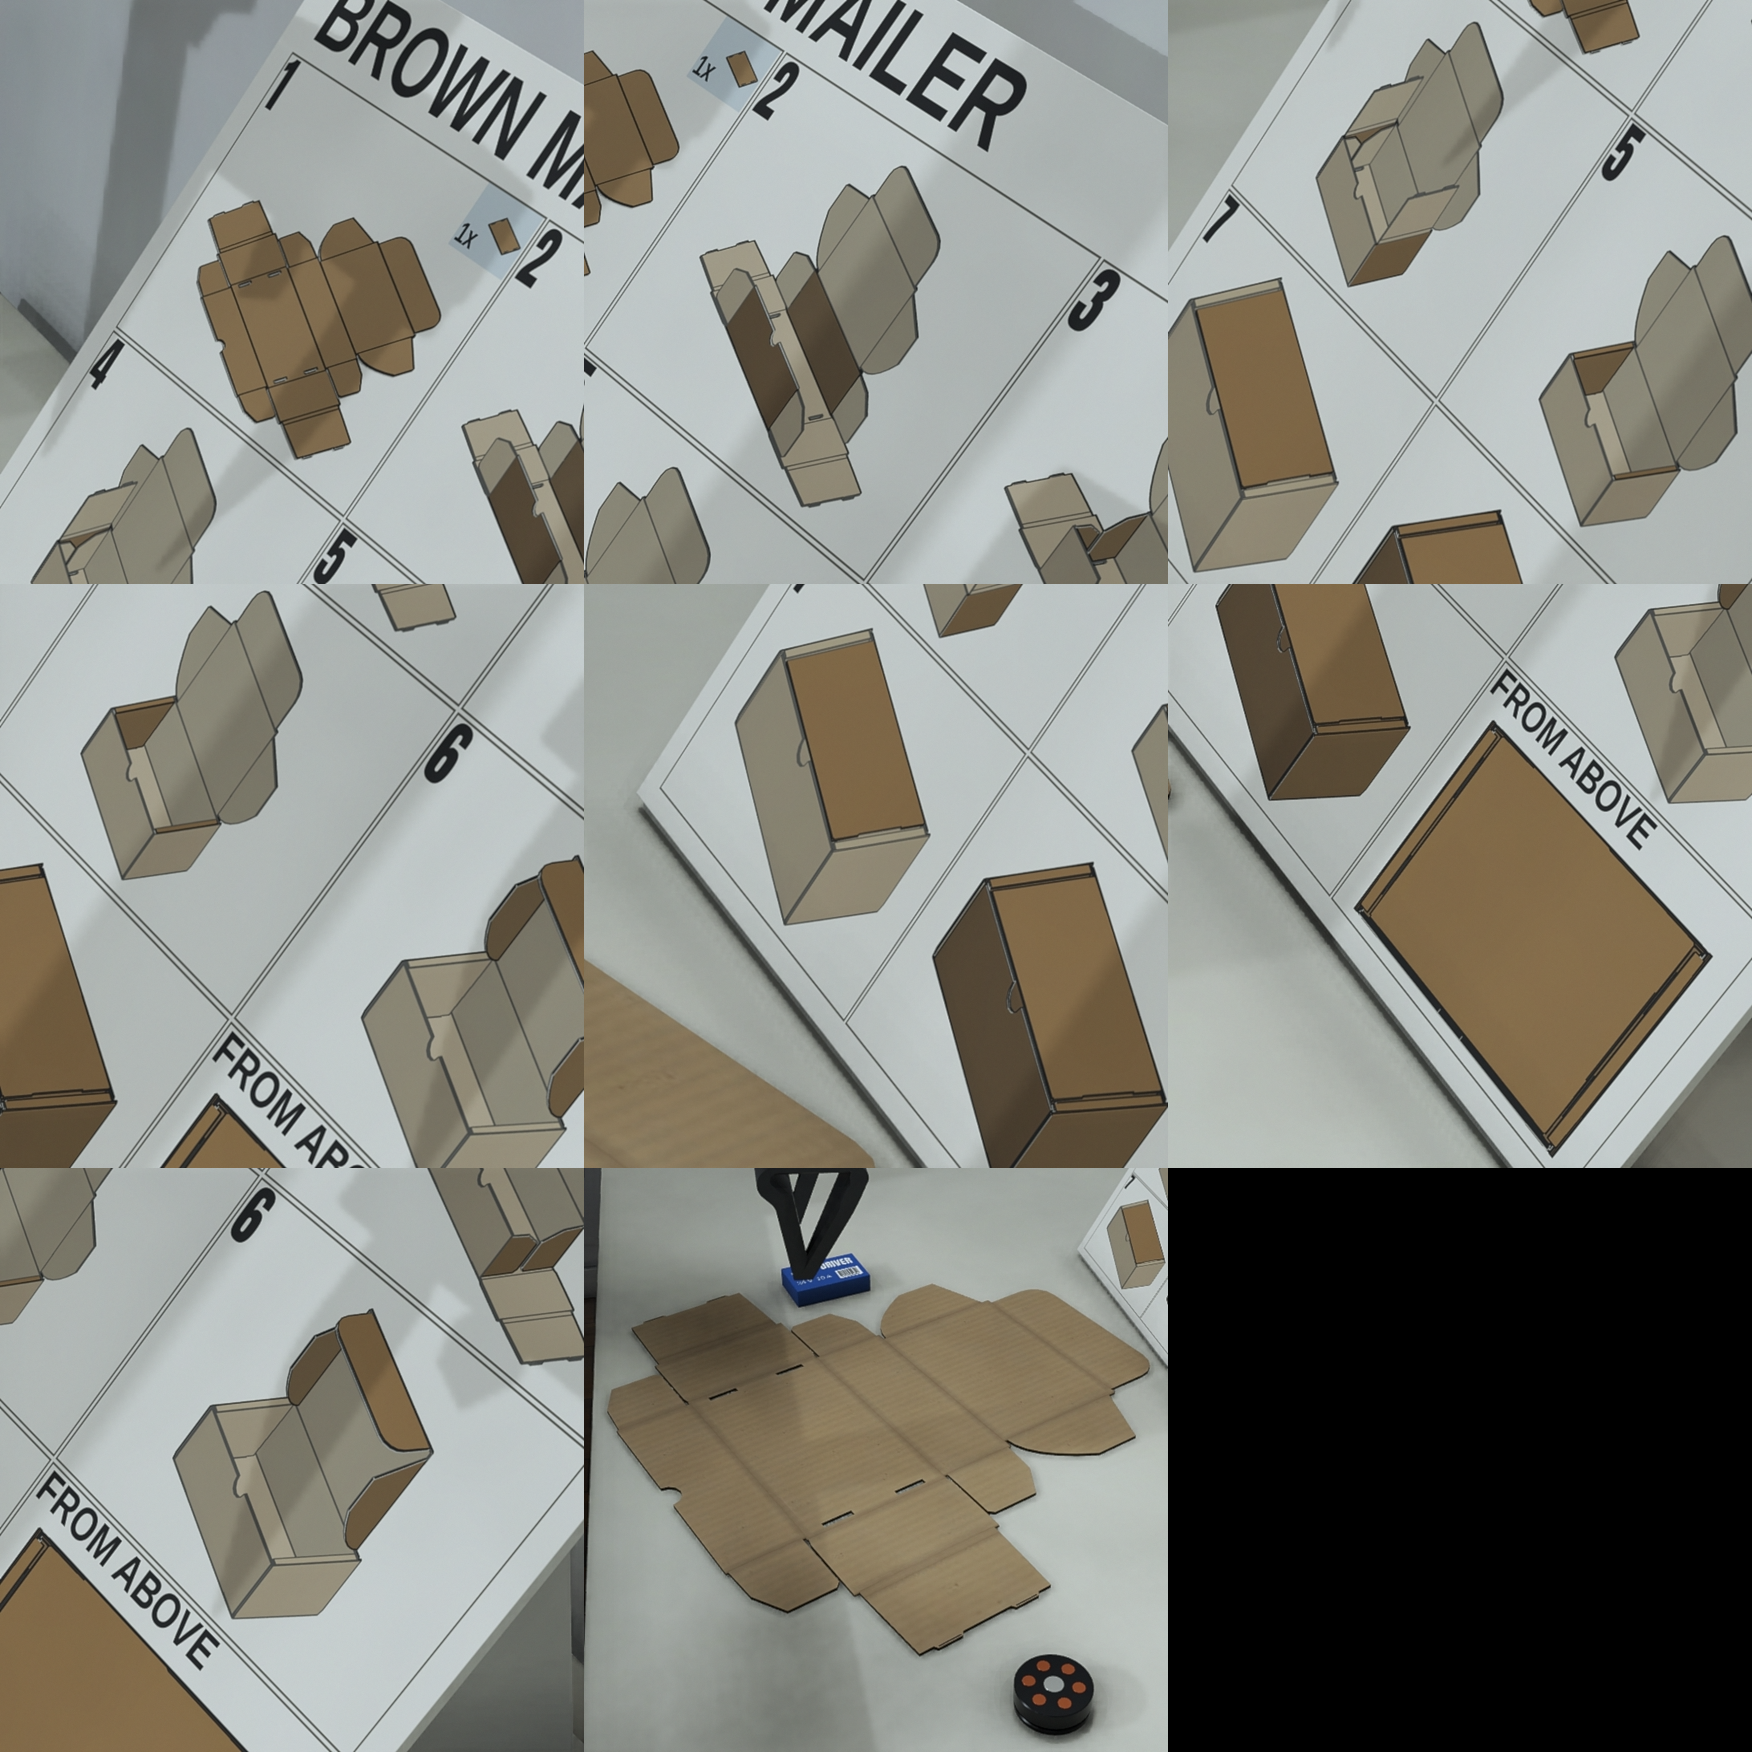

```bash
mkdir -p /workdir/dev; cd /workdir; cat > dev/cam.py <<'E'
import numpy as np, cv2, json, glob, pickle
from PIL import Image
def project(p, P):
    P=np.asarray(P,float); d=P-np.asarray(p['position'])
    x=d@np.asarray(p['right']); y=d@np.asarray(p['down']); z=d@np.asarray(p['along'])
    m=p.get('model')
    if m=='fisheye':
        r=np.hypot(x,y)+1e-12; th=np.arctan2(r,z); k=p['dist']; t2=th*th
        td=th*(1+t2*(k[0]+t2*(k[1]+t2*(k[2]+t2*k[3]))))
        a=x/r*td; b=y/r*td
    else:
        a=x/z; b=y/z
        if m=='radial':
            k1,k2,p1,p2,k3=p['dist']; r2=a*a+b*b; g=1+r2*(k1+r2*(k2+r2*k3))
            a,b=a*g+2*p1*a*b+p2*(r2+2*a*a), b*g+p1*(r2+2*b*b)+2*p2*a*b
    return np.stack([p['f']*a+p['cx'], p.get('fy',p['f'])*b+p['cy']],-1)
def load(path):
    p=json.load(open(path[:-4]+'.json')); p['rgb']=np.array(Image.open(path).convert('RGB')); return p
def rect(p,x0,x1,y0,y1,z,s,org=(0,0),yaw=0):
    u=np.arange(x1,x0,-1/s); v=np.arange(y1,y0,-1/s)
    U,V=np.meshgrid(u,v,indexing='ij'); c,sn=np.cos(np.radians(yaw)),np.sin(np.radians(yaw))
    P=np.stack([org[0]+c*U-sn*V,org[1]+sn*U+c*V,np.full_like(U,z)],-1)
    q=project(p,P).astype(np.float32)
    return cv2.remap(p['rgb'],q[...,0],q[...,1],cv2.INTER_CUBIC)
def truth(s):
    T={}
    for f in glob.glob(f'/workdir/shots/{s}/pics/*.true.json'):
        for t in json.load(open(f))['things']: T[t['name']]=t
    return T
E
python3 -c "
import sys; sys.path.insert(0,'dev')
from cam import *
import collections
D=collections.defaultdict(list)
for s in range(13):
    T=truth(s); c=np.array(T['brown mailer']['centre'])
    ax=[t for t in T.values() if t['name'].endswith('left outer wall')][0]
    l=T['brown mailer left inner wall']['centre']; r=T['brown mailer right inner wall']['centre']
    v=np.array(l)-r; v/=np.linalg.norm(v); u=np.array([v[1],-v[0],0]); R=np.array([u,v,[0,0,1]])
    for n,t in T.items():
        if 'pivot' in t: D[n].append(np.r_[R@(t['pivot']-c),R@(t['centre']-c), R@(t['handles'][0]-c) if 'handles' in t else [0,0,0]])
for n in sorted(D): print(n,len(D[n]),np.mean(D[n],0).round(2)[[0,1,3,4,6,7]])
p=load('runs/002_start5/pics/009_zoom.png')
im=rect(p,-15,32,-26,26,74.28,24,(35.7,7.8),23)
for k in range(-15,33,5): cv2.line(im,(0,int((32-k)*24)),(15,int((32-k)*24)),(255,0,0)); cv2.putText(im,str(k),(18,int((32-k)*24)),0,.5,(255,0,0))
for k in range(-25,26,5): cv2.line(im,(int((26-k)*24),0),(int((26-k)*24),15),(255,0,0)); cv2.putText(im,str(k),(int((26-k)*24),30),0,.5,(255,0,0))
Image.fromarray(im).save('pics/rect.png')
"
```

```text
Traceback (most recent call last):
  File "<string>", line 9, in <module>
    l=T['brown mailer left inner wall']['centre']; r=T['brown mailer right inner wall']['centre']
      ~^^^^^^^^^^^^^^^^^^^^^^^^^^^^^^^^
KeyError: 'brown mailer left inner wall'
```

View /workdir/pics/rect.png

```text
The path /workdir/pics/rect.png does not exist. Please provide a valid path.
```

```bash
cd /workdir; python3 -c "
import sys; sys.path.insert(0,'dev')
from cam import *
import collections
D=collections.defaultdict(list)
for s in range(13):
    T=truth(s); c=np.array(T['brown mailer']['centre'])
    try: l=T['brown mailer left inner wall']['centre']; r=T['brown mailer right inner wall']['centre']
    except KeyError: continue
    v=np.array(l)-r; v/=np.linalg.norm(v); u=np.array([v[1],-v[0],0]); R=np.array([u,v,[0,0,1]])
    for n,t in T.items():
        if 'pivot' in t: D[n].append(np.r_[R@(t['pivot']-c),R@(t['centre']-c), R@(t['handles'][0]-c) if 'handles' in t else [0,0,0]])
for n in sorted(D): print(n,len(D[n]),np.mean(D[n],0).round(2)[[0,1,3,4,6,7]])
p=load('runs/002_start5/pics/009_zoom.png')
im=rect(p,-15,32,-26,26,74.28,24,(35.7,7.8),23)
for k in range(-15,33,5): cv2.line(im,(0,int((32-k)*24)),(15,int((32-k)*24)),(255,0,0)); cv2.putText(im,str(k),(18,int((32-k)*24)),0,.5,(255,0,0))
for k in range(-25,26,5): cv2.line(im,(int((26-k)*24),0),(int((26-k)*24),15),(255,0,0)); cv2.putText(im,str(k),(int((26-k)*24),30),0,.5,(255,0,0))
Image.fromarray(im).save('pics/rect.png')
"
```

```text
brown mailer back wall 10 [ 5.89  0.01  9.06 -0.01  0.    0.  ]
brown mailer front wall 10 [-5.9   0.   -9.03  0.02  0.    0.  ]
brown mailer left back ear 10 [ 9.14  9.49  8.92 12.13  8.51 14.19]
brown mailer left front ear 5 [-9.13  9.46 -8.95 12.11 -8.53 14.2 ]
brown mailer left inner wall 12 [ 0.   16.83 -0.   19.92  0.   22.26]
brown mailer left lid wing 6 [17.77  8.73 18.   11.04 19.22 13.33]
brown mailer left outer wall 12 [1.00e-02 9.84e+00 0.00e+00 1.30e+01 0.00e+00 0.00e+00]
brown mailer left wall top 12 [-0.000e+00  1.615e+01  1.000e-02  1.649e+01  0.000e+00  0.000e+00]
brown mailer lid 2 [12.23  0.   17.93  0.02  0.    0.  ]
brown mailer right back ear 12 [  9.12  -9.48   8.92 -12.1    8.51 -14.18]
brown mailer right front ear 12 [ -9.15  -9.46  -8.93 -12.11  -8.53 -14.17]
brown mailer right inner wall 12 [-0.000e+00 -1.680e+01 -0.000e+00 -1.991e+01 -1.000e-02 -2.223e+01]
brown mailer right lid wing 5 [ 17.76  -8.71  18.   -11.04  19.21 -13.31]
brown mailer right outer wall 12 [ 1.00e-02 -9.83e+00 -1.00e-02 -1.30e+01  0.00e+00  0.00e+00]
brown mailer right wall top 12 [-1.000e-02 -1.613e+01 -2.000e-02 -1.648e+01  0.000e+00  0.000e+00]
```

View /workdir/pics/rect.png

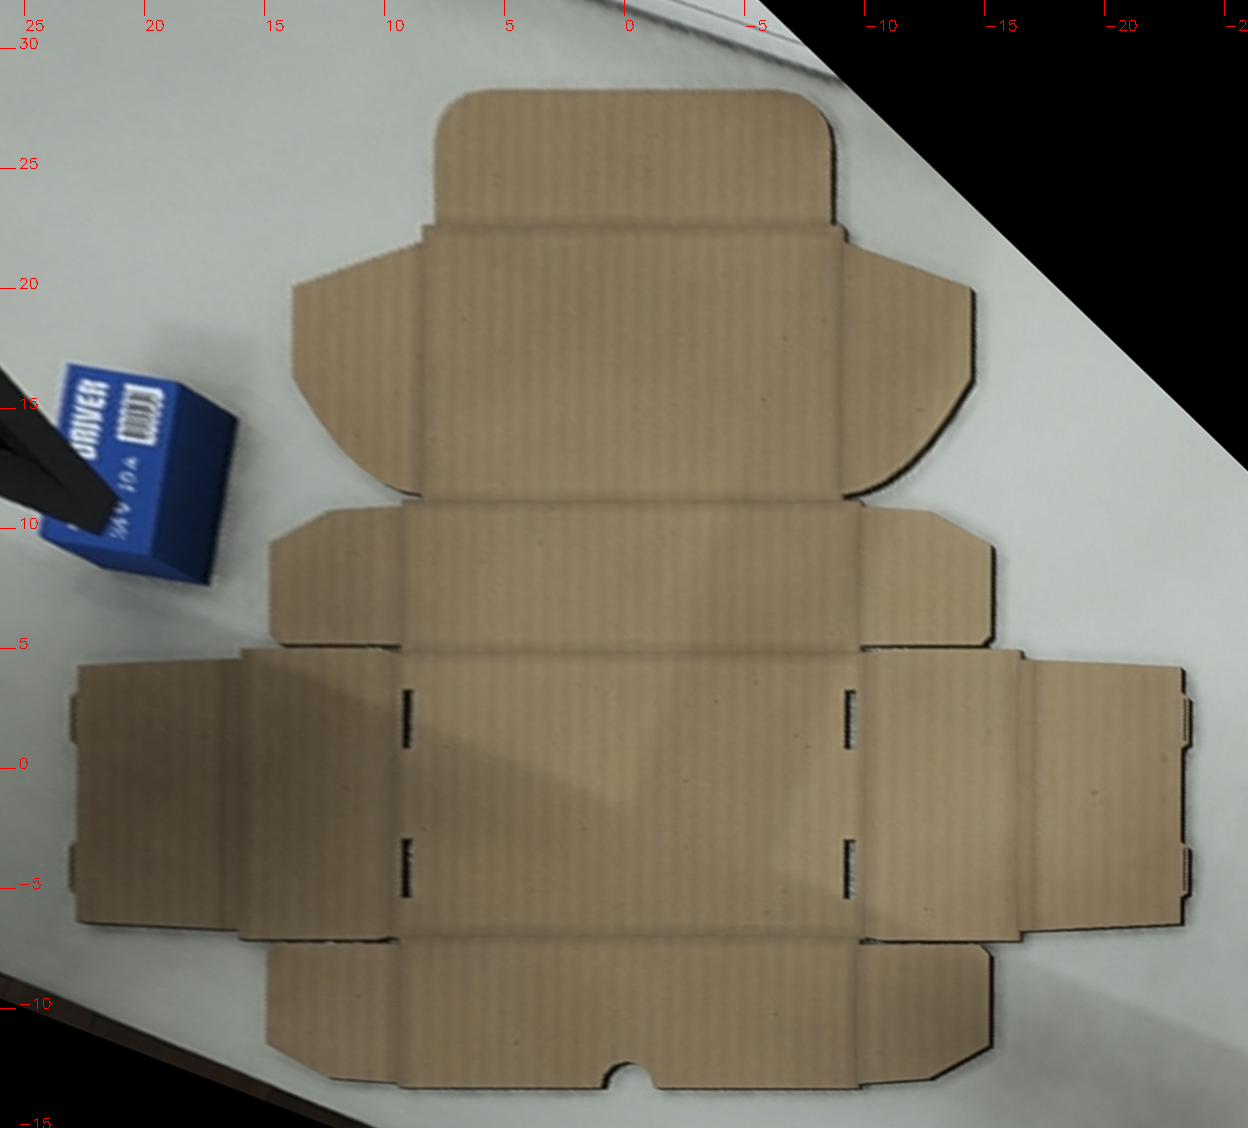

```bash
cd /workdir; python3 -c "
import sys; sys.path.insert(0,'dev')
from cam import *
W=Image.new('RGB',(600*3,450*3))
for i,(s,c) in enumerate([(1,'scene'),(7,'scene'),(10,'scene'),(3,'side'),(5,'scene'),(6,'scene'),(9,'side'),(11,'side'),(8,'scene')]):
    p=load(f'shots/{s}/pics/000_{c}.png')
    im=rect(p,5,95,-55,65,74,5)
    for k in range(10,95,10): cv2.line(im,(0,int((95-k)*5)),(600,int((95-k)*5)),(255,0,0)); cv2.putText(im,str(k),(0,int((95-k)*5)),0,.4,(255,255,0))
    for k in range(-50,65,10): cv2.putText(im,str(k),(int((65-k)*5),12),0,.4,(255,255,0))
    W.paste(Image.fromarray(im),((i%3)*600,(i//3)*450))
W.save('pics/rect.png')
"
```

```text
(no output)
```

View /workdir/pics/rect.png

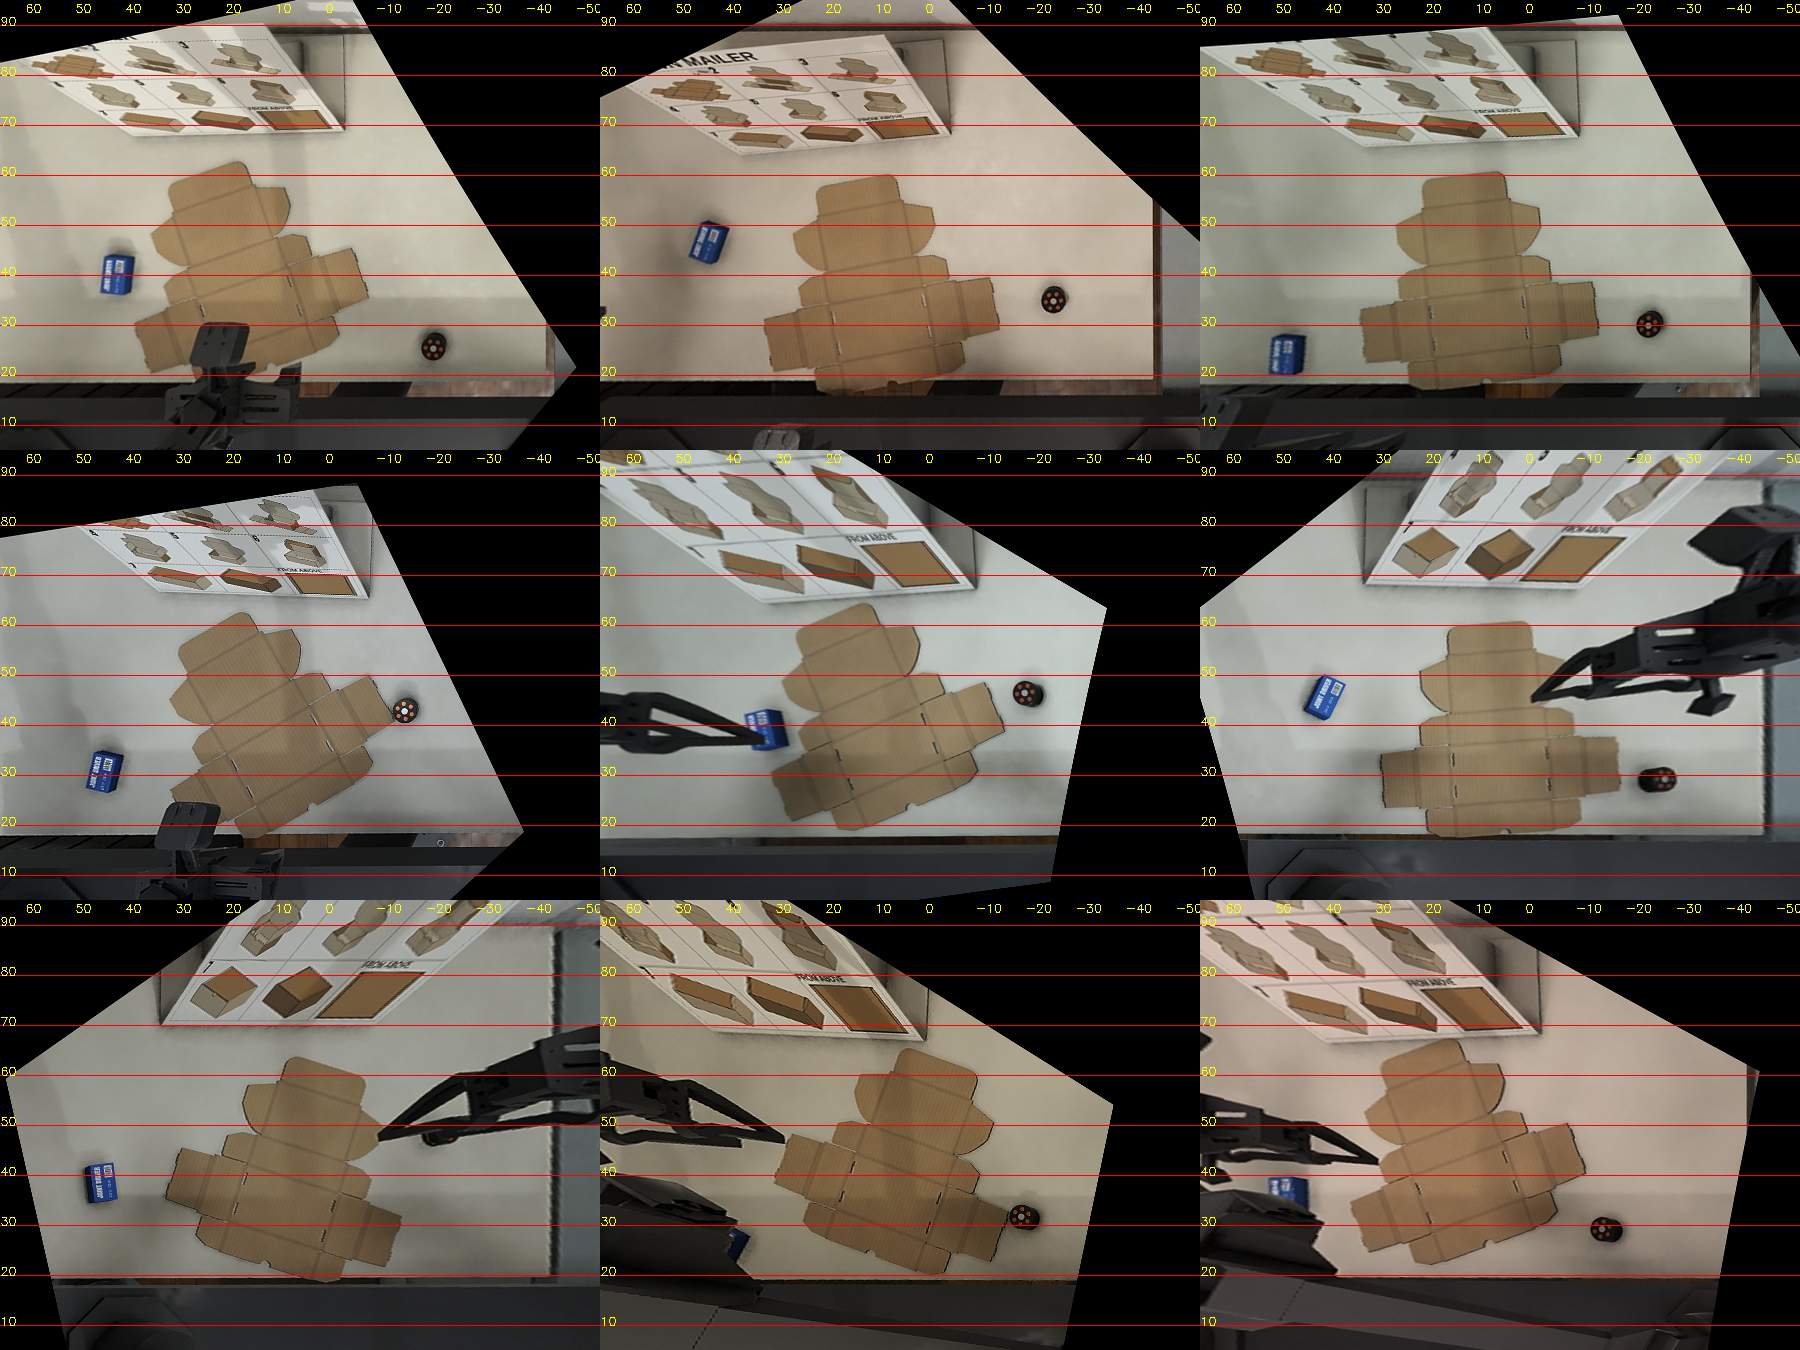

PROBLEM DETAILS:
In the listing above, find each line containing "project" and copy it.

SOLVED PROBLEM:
def project(p, P):
    q=project(p,P).astype(np.float32)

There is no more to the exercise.